請求項１３〜１６のいずれか一項に記載の方法により作製される改変機能性エフェクター細胞。
その細胞表面にＣＤ４ζ ＣＡＲを発現する、請求項１７に記載の改変機能性エフェクター細胞。
対象においてウイルス感染を阻害、低減または治療する方法であって、請求項１〜１３のいずれか一項に記載の組み換え前駆細胞及び／または請求項１４〜１８いずれか一項に記載の改変機能性エフェクター細胞を前記対象に投与することを含む、前記方法。

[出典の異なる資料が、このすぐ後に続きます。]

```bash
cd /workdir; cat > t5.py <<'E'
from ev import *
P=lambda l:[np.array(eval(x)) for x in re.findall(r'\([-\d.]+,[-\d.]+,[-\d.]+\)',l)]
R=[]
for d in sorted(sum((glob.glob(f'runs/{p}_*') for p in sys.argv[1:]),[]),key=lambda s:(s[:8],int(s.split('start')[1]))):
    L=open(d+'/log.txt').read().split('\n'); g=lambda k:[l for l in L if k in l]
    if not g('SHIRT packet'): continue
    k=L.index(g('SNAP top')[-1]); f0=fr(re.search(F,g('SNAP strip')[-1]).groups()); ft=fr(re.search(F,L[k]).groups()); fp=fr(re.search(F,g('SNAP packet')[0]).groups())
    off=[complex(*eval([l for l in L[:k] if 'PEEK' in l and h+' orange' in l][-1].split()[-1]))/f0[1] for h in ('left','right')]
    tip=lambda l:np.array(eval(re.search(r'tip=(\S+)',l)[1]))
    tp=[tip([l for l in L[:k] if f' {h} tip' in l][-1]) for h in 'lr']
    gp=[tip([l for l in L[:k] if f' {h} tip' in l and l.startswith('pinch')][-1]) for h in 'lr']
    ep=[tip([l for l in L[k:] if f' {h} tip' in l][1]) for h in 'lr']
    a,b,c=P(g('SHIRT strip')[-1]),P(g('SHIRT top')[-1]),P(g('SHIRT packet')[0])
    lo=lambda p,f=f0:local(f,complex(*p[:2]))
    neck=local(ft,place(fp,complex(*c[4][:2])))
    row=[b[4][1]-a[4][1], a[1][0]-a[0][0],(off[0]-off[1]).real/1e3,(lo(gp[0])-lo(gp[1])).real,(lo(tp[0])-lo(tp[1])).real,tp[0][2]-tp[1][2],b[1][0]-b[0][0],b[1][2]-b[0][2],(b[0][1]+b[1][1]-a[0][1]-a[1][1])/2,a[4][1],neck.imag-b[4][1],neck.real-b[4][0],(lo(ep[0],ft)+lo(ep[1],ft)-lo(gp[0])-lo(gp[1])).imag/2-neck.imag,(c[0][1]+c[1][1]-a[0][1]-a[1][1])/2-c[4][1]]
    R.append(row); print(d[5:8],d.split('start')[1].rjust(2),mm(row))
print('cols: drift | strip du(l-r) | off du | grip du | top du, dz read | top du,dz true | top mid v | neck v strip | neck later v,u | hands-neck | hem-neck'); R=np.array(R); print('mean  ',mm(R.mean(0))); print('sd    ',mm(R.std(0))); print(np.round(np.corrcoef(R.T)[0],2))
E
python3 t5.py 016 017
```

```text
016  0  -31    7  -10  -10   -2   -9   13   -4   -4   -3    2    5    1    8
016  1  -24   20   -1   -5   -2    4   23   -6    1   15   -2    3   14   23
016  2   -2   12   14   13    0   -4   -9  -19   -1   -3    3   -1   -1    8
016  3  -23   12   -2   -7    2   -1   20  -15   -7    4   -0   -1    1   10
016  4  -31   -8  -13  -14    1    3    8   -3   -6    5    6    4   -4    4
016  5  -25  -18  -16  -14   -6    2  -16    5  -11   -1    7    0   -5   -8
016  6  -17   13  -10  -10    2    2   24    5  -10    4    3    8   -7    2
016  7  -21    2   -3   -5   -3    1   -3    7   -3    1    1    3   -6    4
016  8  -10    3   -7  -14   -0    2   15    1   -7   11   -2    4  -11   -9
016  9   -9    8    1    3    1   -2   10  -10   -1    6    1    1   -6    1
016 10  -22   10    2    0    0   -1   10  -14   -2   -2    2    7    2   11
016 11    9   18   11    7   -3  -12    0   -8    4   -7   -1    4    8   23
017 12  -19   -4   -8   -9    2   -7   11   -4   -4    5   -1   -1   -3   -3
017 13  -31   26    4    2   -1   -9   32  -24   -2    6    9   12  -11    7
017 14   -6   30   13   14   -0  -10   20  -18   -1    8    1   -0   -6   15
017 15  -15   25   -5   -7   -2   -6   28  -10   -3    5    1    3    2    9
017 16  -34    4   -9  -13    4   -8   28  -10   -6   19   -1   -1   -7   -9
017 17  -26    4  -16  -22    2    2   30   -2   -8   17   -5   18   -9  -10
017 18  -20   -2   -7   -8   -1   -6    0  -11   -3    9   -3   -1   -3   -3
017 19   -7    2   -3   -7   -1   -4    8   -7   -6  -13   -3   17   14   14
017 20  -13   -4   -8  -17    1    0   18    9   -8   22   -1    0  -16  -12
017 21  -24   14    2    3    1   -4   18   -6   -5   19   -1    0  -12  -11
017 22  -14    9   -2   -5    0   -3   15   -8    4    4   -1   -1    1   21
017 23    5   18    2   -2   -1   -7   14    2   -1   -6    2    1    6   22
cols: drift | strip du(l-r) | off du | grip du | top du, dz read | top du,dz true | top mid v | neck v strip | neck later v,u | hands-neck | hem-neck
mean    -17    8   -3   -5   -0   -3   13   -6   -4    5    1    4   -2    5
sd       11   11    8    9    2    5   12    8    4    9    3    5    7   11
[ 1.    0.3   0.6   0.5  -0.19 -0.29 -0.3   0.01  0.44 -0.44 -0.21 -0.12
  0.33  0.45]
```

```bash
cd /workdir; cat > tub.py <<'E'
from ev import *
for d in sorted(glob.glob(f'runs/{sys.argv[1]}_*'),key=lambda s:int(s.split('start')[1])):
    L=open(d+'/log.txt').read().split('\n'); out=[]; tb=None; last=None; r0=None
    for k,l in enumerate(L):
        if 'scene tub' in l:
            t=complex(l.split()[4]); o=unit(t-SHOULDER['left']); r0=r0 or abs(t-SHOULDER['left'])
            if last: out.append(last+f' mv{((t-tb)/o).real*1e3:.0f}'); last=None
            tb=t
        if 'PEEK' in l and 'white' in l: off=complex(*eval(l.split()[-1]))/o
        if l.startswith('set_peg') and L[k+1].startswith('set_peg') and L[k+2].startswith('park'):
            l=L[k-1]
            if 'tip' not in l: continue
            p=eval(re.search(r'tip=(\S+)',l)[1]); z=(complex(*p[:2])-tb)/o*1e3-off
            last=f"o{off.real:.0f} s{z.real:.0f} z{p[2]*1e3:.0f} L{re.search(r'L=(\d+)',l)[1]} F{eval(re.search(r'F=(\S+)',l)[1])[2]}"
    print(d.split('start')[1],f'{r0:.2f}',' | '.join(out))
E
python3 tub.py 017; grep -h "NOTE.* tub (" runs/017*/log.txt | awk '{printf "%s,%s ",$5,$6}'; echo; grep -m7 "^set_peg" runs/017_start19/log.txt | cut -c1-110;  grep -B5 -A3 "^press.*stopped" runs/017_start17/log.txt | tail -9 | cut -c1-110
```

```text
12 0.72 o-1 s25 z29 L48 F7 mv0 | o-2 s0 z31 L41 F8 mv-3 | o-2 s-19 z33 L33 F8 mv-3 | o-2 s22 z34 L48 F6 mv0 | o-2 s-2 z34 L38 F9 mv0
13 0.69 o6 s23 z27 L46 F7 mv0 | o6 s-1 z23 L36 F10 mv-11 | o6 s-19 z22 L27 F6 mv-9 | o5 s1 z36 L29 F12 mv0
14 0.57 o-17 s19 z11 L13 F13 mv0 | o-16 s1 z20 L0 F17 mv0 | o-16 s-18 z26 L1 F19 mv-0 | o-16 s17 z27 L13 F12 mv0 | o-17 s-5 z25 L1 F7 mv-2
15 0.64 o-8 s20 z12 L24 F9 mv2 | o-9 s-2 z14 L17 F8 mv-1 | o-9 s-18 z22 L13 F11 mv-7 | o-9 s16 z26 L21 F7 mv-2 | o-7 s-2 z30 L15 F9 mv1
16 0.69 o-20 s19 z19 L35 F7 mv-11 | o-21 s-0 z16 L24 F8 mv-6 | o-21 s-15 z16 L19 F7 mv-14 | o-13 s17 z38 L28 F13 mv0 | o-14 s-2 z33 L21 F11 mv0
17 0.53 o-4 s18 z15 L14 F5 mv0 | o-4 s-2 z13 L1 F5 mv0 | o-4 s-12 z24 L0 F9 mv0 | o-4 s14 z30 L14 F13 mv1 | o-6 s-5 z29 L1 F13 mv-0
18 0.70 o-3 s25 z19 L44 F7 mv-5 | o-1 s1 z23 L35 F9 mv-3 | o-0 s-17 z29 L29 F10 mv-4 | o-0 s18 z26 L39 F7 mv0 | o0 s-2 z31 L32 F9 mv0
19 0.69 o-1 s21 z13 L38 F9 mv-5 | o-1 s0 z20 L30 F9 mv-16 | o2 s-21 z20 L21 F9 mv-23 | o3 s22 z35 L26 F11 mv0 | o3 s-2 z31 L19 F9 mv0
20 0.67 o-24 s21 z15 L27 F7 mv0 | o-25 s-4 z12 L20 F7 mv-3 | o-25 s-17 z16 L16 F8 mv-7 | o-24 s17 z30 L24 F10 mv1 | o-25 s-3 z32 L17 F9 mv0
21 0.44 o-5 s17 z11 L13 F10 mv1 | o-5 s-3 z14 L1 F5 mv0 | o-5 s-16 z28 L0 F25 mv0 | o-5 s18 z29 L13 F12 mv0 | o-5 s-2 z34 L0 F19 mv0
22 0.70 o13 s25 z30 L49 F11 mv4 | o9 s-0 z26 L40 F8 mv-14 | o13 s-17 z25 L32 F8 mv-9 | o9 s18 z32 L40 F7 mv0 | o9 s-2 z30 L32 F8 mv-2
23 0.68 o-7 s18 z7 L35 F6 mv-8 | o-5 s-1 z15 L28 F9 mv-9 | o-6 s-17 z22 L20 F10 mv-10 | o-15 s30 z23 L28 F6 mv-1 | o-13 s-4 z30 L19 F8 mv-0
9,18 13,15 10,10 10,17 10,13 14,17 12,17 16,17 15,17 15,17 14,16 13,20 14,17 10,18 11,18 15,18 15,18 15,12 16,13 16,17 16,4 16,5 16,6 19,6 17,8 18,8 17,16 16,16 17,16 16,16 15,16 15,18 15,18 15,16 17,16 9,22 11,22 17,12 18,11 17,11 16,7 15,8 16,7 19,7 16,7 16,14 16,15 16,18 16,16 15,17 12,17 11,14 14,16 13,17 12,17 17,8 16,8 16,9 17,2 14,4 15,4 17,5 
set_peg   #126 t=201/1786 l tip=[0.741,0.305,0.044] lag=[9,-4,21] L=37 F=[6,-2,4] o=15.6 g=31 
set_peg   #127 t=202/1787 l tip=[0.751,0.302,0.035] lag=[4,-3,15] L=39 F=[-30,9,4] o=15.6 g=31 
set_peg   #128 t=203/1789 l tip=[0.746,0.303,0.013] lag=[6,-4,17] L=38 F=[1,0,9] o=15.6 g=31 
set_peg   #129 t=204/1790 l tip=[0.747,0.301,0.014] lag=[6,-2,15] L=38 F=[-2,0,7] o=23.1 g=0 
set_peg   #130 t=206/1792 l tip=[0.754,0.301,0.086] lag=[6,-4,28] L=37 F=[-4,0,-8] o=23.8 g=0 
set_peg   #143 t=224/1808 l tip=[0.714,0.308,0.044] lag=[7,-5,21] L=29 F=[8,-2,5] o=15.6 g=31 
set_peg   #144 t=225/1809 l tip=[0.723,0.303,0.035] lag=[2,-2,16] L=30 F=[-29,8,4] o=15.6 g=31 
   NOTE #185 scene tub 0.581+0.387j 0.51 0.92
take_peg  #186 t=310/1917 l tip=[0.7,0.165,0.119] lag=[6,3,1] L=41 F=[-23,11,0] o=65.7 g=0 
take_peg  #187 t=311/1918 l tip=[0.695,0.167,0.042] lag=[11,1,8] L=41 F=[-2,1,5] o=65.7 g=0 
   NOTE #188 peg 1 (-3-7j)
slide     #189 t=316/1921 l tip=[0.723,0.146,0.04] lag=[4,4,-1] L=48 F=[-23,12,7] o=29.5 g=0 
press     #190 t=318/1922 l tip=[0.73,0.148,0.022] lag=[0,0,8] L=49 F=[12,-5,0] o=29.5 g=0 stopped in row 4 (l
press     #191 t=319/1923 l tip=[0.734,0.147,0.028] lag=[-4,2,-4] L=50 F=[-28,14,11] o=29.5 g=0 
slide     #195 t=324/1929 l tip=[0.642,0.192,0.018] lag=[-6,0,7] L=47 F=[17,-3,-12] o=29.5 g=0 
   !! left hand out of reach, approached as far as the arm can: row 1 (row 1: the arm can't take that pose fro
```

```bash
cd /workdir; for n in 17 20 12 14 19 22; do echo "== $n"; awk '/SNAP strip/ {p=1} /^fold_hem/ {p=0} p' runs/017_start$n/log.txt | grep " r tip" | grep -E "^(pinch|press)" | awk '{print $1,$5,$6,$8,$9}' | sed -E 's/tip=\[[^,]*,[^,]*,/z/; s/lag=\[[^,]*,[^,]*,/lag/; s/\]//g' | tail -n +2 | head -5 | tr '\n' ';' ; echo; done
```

前記細胞が、ＨＬＡ拘束性Ｔ細胞受容体を欠いている、請求項１〜１９のいずれか一項に記載の発明。
ＣＤ３複合体ζ鎖のシグナル伝達ドメインに融合しているＣＤ４、好ましくはヒトＣＤ４をコードする配列を含む、核酸分子。
前記核酸分子が、ＣＡＲ構築物、二重ＣＡＲ構築物、三重ＣＡＲ構築物、切断ＣＡＲ構築物、切断二重ＣＡＲ構築物、切断三重ＣＡＲ構築物及び第二世代ＣＡＲ構築物からなる群から選択される、請求項２１に記載の核酸分子。
前記分子が、ＣＤ４ζ ＣＡＲ、二重ＣＡＲＣ４６、三重ＣＤ４ζ ＣＡＲ、ＣＤ４Ｄ１Ｄ２Ｄ３ＣＡＲ、ＣＤ４Ｄ１Ｄ２ＣＡＲまたはＣＤ４Ｄ１ＣＡＲである、請求項２１に記載の核酸分子。
前記分子が、配列番号２、配列番号３、配列番号４、配列番号５、配列番号６、配列番号７、配列番号８、配列番号９、配列番号１０、配列番号１１、配列番号１２、配列番号１３、配列番号１４及び配列番号１５からなる群から選択されるアミノ酸配列を有する単鎖抗体をコードするヌクレオチド配列を含有する、請求項２１〜２３のいずれか一項に記載の核酸分子。